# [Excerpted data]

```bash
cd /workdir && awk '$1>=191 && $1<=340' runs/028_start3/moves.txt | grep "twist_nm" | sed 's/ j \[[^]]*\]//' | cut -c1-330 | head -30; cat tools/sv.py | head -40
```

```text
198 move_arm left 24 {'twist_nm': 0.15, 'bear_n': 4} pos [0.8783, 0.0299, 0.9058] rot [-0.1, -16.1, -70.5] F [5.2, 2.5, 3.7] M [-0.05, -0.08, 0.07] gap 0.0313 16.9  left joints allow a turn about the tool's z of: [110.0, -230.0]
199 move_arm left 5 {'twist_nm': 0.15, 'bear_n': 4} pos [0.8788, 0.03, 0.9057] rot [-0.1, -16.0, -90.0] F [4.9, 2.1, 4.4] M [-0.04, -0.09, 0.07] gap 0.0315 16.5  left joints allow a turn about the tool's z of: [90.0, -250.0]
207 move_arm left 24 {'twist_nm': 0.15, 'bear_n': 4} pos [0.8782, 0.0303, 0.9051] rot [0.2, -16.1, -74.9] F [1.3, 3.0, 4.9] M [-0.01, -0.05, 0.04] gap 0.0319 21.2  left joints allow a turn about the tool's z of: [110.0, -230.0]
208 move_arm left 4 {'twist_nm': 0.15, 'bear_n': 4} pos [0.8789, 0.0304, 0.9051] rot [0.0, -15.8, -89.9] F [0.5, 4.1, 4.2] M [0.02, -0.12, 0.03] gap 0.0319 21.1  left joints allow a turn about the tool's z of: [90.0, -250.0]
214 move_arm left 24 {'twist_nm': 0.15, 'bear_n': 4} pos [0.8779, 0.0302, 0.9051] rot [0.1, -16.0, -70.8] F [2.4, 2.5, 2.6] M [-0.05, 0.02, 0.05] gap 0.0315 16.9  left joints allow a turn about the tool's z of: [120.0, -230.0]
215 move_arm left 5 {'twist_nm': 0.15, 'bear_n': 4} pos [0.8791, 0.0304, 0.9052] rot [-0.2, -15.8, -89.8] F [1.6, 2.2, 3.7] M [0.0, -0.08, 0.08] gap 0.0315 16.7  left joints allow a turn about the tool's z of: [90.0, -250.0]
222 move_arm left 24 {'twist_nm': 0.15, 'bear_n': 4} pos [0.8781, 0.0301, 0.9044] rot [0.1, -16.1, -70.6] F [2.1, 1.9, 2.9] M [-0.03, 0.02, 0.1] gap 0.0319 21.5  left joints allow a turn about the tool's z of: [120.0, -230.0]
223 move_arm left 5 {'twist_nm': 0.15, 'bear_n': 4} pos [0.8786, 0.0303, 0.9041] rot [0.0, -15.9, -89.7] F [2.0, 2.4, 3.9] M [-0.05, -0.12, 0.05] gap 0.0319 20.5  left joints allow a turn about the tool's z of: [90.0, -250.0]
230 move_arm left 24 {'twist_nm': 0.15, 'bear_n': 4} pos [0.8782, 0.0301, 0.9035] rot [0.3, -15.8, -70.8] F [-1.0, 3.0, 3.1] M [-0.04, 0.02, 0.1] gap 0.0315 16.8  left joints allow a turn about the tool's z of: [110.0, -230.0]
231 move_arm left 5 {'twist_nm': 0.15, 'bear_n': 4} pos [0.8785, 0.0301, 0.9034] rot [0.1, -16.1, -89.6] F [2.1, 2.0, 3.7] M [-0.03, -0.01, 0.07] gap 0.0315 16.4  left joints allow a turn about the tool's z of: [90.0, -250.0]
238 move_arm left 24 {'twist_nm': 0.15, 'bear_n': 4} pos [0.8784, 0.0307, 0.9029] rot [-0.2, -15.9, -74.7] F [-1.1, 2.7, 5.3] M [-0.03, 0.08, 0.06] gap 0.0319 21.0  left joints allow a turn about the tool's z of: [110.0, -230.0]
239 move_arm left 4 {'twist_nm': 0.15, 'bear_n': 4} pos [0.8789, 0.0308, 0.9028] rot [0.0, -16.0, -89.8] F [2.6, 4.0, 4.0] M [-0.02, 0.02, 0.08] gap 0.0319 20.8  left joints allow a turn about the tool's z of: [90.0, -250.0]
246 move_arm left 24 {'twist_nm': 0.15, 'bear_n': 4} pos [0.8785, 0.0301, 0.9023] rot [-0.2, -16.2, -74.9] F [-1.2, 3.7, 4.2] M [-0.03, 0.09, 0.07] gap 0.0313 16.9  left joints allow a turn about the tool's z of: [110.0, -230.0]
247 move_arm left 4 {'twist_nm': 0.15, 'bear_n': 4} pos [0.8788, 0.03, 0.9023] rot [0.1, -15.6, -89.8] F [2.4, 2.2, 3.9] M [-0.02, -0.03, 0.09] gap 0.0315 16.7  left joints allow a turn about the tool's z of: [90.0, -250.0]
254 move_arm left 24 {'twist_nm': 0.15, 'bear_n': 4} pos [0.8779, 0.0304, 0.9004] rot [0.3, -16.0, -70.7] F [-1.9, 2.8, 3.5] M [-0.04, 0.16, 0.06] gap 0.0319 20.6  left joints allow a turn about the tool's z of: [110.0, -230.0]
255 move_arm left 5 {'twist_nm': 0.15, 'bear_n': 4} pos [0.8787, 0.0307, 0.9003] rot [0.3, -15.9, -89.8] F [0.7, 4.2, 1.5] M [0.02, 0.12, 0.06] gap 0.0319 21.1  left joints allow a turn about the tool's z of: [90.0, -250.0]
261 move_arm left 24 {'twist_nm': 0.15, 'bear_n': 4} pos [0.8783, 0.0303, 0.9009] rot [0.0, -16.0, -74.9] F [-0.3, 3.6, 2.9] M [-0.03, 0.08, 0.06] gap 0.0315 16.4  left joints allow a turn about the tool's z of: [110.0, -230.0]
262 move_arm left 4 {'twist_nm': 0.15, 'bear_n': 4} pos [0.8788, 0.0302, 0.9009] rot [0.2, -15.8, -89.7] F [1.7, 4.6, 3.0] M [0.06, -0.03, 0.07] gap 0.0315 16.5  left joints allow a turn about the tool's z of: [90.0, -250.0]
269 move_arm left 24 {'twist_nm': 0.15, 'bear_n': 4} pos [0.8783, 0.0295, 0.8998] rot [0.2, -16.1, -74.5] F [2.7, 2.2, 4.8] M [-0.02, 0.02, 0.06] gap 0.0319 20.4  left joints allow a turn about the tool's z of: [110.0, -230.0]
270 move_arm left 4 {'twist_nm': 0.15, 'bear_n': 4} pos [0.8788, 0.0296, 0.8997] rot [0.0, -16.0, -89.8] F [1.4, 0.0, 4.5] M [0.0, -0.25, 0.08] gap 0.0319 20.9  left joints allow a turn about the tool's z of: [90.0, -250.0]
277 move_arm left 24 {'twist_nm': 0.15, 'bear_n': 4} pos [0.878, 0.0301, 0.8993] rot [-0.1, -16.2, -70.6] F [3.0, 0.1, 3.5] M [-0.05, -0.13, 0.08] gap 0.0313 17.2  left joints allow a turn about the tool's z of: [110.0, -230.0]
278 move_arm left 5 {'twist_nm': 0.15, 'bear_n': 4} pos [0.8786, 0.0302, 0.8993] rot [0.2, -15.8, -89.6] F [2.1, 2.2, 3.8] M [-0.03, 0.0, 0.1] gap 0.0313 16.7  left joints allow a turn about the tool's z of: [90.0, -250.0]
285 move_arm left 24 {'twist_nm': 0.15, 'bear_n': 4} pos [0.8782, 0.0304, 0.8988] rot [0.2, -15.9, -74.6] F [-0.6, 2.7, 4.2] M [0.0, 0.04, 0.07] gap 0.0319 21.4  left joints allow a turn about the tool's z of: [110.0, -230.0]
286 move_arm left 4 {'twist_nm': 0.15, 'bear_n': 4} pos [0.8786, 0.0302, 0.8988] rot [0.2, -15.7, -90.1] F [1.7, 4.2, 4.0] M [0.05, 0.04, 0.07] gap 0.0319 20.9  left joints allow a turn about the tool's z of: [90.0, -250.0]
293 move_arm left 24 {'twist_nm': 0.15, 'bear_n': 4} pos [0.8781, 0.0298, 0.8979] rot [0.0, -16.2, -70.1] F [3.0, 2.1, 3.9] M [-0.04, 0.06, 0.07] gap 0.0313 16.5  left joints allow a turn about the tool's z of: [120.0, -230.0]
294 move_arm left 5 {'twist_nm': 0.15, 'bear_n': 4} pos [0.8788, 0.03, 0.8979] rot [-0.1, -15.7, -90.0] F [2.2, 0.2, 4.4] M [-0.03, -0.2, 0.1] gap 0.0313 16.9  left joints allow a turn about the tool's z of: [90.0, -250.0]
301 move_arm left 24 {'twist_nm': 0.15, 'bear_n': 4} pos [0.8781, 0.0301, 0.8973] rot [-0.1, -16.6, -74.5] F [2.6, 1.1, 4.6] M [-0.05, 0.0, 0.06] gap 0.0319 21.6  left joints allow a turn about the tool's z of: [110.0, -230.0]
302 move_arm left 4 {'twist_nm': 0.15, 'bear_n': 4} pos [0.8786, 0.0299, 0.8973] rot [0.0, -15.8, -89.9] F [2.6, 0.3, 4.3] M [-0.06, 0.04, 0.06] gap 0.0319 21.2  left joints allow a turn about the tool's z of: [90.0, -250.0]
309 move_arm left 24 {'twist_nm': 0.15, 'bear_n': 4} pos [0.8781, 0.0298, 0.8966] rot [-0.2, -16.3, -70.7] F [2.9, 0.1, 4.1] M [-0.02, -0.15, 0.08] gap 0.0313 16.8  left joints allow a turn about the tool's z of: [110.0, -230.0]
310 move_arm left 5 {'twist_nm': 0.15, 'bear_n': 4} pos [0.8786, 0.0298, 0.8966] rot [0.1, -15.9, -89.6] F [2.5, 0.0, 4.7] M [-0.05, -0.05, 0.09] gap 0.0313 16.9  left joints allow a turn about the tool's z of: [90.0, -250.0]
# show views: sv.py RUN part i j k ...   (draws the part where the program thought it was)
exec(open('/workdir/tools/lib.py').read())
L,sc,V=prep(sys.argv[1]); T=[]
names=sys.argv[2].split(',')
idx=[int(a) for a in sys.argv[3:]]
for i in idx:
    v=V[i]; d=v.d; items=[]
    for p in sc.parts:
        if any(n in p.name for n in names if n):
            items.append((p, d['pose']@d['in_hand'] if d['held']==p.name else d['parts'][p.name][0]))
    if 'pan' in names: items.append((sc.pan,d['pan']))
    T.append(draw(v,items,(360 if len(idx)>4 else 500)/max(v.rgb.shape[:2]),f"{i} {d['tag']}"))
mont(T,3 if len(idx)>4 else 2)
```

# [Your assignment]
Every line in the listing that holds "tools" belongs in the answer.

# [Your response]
cd /workdir && awk '$1>=191 && $1<=340' runs/028_start3/moves.txt | grep "twist_nm" | sed 's/ j \[[^]]*\]//' | cut -c1-330 | head -30; cat tools/sv.py | head -40
exec(open('/workdir/tools/lib.py').read())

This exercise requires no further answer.